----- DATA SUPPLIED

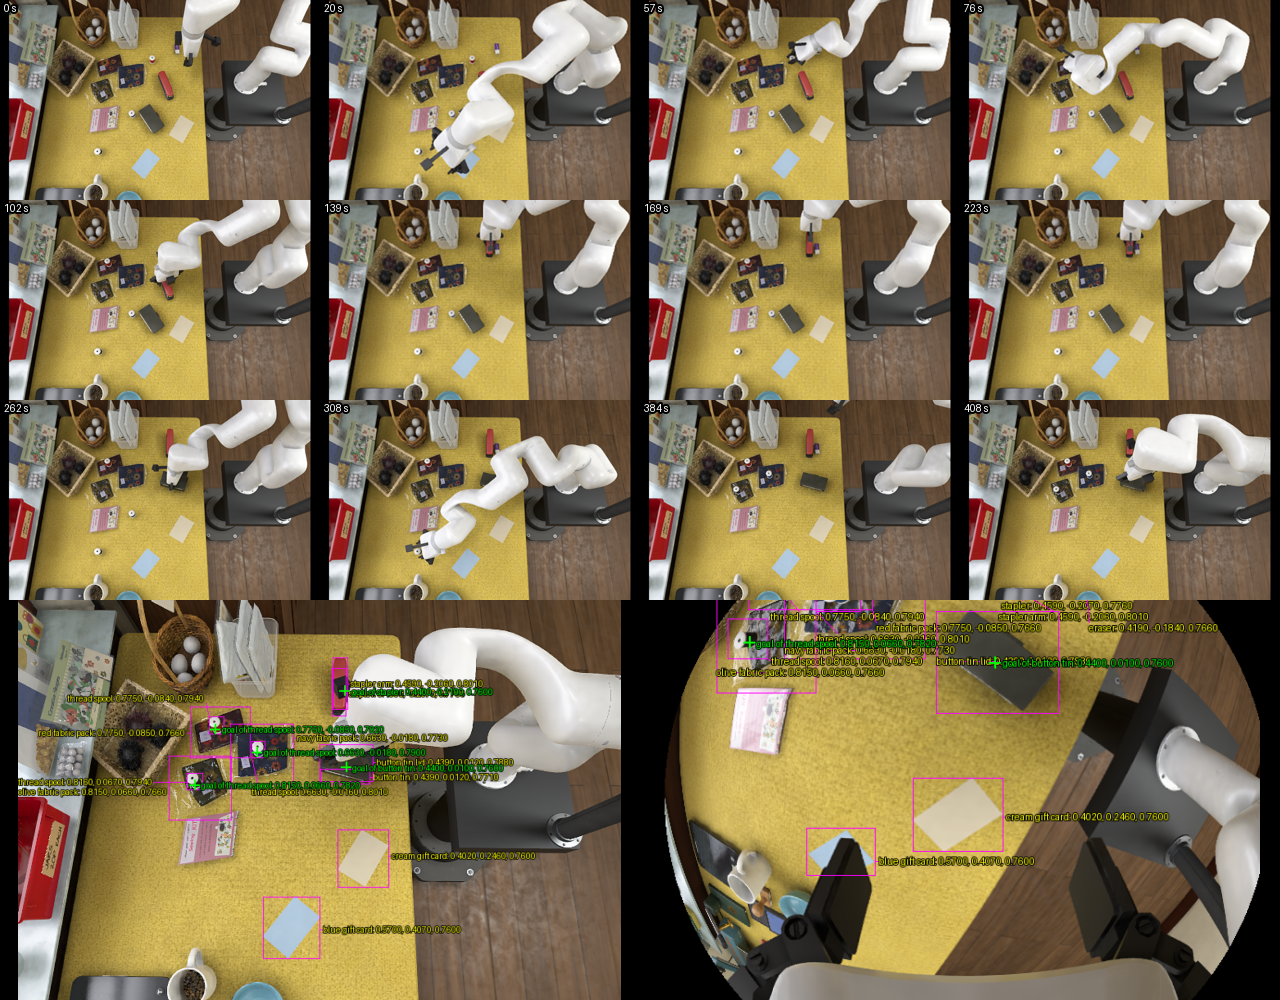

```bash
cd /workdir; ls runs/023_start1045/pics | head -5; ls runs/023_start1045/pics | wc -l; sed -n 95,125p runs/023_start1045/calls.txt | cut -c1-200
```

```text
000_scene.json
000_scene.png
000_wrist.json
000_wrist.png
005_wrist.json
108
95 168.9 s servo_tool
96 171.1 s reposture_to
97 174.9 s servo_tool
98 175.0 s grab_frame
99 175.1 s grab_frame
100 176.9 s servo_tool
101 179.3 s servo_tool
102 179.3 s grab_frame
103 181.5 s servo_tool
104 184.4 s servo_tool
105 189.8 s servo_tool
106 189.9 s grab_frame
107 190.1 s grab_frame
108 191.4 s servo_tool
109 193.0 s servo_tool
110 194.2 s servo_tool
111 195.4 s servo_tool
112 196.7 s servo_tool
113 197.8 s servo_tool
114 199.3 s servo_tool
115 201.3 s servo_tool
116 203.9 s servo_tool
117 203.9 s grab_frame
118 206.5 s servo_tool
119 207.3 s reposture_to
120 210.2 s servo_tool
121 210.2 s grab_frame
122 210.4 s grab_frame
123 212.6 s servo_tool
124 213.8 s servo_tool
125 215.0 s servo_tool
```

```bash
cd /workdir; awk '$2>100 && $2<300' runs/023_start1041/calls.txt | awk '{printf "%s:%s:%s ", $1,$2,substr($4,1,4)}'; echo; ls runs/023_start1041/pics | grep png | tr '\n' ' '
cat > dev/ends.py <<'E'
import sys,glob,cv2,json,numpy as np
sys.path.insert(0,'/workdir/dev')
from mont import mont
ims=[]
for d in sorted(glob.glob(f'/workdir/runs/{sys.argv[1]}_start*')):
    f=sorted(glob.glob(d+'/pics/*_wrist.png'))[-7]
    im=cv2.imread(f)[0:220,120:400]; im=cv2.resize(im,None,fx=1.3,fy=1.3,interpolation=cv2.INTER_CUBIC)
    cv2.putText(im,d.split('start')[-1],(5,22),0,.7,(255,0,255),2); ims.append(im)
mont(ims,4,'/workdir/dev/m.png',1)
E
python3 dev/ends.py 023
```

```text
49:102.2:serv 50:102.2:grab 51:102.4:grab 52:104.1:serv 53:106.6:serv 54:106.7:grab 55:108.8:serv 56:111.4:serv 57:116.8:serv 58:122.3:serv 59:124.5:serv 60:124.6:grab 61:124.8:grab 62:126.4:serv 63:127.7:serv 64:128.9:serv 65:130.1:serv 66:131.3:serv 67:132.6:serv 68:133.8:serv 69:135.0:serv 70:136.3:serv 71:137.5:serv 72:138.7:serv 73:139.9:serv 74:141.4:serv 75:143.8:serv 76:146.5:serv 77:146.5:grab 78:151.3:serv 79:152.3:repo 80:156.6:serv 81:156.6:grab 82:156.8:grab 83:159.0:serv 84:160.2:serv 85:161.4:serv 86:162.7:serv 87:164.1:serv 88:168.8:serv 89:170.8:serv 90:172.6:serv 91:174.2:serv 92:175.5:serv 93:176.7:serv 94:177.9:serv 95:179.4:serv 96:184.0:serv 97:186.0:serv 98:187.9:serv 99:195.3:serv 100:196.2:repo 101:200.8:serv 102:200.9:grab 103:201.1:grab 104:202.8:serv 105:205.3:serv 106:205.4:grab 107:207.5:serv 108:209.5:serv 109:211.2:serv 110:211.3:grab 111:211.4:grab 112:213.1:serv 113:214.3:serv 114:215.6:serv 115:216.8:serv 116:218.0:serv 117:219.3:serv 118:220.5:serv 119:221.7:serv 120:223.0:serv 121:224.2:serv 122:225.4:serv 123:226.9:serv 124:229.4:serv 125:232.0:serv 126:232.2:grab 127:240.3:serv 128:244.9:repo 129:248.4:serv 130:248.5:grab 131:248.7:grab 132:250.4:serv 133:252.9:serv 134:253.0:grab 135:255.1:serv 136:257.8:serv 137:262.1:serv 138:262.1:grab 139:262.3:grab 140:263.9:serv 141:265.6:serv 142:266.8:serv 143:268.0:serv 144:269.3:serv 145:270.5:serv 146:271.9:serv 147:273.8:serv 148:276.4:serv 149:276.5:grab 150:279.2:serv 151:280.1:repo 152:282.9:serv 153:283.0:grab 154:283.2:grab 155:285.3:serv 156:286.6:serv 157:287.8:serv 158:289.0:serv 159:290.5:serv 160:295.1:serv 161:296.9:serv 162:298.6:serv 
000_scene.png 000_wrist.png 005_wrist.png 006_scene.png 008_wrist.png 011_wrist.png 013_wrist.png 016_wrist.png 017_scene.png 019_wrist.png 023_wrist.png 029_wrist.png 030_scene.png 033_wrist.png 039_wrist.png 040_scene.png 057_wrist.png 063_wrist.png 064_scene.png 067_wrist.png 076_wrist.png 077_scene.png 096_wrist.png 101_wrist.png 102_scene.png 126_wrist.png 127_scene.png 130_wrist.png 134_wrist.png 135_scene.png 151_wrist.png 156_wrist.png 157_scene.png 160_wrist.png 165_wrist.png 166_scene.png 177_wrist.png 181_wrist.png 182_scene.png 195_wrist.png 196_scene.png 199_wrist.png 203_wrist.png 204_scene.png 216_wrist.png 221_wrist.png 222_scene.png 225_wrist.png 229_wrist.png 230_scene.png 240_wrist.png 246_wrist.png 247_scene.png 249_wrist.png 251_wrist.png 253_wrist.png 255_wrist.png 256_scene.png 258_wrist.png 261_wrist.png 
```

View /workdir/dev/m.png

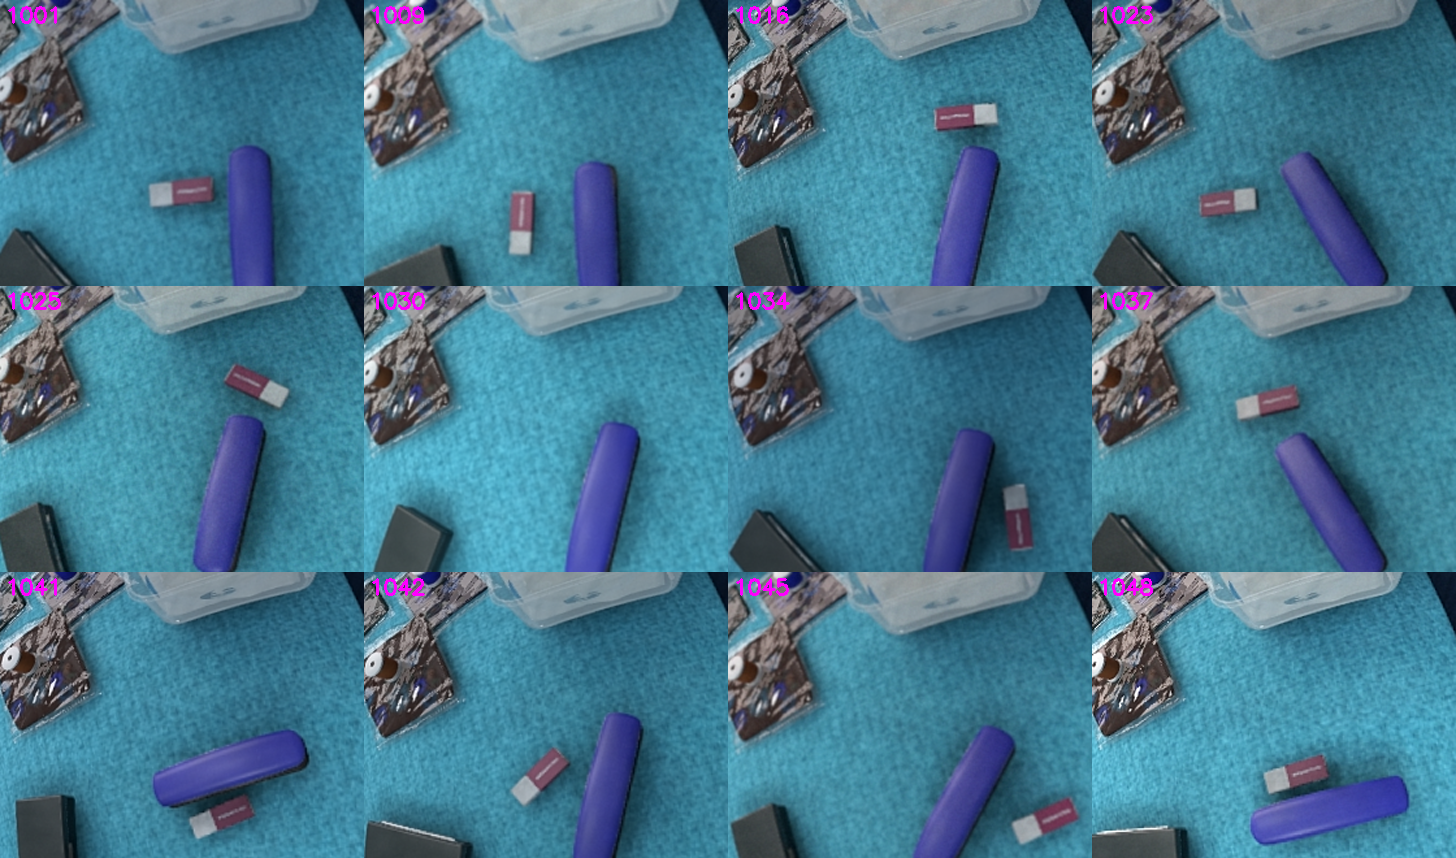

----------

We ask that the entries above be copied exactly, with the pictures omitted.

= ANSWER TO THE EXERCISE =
```bash
cd /workdir; ls runs/023_start1045/pics | head -5; ls runs/023_start1045/pics | wc -l; sed -n 95,125p runs/023_start1045/calls.txt | cut -c1-200
```

```text
000_scene.json
000_scene.png
000_wrist.json
000_wrist.png
005_wrist.json
108
95 168.9 s servo_tool
96 171.1 s reposture_to
97 174.9 s servo_tool
98 175.0 s grab_frame
99 175.1 s grab_frame
100 176.9 s servo_tool
101 179.3 s servo_tool
102 179.3 s grab_frame
103 181.5 s servo_tool
104 184.4 s servo_tool
105 189.8 s servo_tool
106 189.9 s grab_frame
107 190.1 s grab_frame
108 191.4 s servo_tool
109 193.0 s servo_tool
110 194.2 s servo_tool
111 195.4 s servo_tool
112 196.7 s servo_tool
113 197.8 s servo_tool
114 199.3 s servo_tool
115 201.3 s servo_tool
116 203.9 s servo_tool
117 203.9 s grab_frame
118 206.5 s servo_tool
119 207.3 s reposture_to
120 210.2 s servo_tool
121 210.2 s grab_frame
122 210.4 s grab_frame
123 212.6 s servo_tool
124 213.8 s servo_tool
125 215.0 s servo_tool
```

```bash
cd /workdir; awk '$2>100 && $2<300' runs/023_start1041/calls.txt | awk '{printf "%s:%s:%s ", $1,$2,substr($4,1,4)}'; echo; ls runs/023_start1041/pics | grep png | tr '\n' ' '
cat > dev/ends.py <<'E'
import sys,glob,cv2,json,numpy as np
sys.path.insert(0,'/workdir/dev')
from mont import mont
ims=[]
for d in sorted(glob.glob(f'/workdir/runs/{sys.argv[1]}_start*')):
    f=sorted(glob.glob(d+'/pics/*_wrist.png'))[-7]
    im=cv2.imread(f)[0:220,120:400]; im=cv2.resize(im,None,fx=1.3,fy=1.3,interpolation=cv2.INTER_CUBIC)
    cv2.putText(im,d.split('start')[-1],(5,22),0,.7,(255,0,255),2); ims.append(im)
mont(ims,4,'/workdir/dev/m.png',1)
E
python3 dev/ends.py 023
```

```text
49:102.2:serv 50:102.2:grab 51:102.4:grab 52:104.1:serv 53:106.6:serv 54:106.7:grab 55:108.8:serv 56:111.4:serv 57:116.8:serv 58:122.3:serv 59:124.5:serv 60:124.6:grab 61:124.8:grab 62:126.4:serv 63:127.7:serv 64:128.9:serv 65:130.1:serv 66:131.3:serv 67:132.6:serv 68:133.8:serv 69:135.0:serv 70:136.3:serv 71:137.5:serv 72:138.7:serv 73:139.9:serv 74:141.4:serv 75:143.8:serv 76:146.5:serv 77:146.5:grab 78:151.3:serv 79:152.3:repo 80:156.6:serv 81:156.6:grab 82:156.8:grab 83:159.0:serv 84:160.2:serv 85:161.4:serv 86:162.7:serv 87:164.1:serv 88:168.8:serv 89:170.8:serv 90:172.6:serv 91:174.2:serv 92:175.5:serv 93:176.7:serv 94:177.9:serv 95:179.4:serv 96:184.0:serv 97:186.0:serv 98:187.9:serv 99:195.3:serv 100:196.2:repo 101:200.8:serv 102:200.9:grab 103:201.1:grab 104:202.8:serv 105:205.3:serv 106:205.4:grab 107:207.5:serv 108:209.5:serv 109:211.2:serv 110:211.3:grab 111:211.4:grab 112:213.1:serv 113:214.3:serv 114:215.6:serv 115:216.8:serv 116:218.0:serv 117:219.3:serv 118:220.5:serv 119:221.7:serv 120:223.0:serv 121:224.2:serv 122:225.4:serv 123:226.9:serv 124:229.4:serv 125:232.0:serv 126:232.2:grab 127:240.3:serv 128:244.9:repo 129:248.4:serv 130:248.5:grab 131:248.7:grab 132:250.4:serv 133:252.9:serv 134:253.0:grab 135:255.1:serv 136:257.8:serv 137:262.1:serv 138:262.1:grab 139:262.3:grab 140:263.9:serv 141:265.6:serv 142:266.8:serv 143:268.0:serv 144:269.3:serv 145:270.5:serv 146:271.9:serv 147:273.8:serv 148:276.4:serv 149:276.5:grab 150:279.2:serv 151:280.1:repo 152:282.9:serv 153:283.0:grab 154:283.2:grab 155:285.3:serv 156:286.6:serv 157:287.8:serv 158:289.0:serv 159:290.5:serv 160:295.1:serv 161:296.9:serv 162:298.6:serv 
000_scene.png 000_wrist.png 005_wrist.png 006_scene.png 008_wrist.png 011_wrist.png 013_wrist.png 016_wrist.png 017_scene.png 019_wrist.png 023_wrist.png 029_wrist.png 030_scene.png 033_wrist.png 039_wrist.png 040_scene.png 057_wrist.png 063_wrist.png 064_scene.png 067_wrist.png 076_wrist.png 077_scene.png 096_wrist.png 101_wrist.png 102_scene.png 126_wrist.png 127_scene.png 130_wrist.png 134_wrist.png 135_scene.png 151_wrist.png 156_wrist.png 157_scene.png 160_wrist.png 165_wrist.png 166_scene.png 177_wrist.png 181_wrist.png 182_scene.png 195_wrist.png 196_scene.png 199_wrist.png 203_wrist.png 204_scene.png 216_wrist.png 221_wrist.png 222_scene.png 225_wrist.png 229_wrist.png 230_scene.png 240_wrist.png 246_wrist.png 247_scene.png 249_wrist.png 251_wrist.png 253_wrist.png 255_wrist.png 256_scene.png 258_wrist.png 261_wrist.png 
```

View /workdir/dev/m.png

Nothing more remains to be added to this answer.